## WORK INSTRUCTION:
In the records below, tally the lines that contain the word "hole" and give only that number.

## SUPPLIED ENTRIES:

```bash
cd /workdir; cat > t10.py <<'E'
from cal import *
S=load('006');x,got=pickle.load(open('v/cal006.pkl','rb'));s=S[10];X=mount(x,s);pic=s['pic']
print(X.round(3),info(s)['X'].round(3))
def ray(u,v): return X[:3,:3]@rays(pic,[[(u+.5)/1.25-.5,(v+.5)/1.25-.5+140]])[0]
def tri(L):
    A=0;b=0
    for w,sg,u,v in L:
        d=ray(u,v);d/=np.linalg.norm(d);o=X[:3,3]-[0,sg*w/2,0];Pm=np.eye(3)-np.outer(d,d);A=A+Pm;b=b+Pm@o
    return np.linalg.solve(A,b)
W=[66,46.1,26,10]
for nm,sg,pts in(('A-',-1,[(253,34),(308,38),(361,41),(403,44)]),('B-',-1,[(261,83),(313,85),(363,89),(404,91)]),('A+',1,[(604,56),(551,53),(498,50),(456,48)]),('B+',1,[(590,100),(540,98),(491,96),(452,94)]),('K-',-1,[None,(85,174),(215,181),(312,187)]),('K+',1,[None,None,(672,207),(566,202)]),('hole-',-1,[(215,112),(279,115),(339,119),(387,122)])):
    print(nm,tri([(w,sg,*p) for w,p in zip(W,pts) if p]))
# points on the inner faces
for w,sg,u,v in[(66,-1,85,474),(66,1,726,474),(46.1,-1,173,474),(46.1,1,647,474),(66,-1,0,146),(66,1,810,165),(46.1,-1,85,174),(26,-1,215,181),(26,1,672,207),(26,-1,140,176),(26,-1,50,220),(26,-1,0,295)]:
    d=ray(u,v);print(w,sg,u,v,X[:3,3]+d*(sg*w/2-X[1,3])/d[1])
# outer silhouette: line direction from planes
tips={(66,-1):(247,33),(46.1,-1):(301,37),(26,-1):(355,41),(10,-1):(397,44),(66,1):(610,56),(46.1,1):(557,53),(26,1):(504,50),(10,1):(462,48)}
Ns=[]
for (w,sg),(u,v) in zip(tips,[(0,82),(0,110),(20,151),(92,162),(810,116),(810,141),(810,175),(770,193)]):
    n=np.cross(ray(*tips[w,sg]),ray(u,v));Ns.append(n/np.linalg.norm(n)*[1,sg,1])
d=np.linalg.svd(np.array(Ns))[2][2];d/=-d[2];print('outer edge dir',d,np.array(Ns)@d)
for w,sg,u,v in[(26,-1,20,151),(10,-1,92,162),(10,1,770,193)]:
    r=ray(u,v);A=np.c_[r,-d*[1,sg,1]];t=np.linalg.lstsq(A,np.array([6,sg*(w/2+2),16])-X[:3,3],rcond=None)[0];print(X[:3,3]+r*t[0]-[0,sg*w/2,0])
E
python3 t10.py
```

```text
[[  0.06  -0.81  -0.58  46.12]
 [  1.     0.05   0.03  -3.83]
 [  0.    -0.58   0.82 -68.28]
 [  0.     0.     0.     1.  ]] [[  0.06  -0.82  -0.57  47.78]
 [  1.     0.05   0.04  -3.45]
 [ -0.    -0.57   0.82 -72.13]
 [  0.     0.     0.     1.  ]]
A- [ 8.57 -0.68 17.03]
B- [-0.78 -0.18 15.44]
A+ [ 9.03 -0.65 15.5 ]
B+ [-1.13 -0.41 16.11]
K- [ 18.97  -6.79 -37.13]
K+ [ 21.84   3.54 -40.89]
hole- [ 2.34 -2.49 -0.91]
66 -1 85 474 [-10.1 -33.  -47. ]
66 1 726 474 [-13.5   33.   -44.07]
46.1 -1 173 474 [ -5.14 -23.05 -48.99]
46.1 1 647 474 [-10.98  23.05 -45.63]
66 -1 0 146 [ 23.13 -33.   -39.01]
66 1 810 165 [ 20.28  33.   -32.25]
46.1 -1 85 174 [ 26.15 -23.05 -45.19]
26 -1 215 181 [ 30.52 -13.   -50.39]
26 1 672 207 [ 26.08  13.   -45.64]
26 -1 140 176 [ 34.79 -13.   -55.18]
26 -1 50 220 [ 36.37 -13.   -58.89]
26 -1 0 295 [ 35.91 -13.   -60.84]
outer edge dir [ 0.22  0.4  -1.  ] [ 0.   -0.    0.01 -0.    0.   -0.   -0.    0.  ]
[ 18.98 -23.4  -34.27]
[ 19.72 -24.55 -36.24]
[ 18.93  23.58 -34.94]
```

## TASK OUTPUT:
2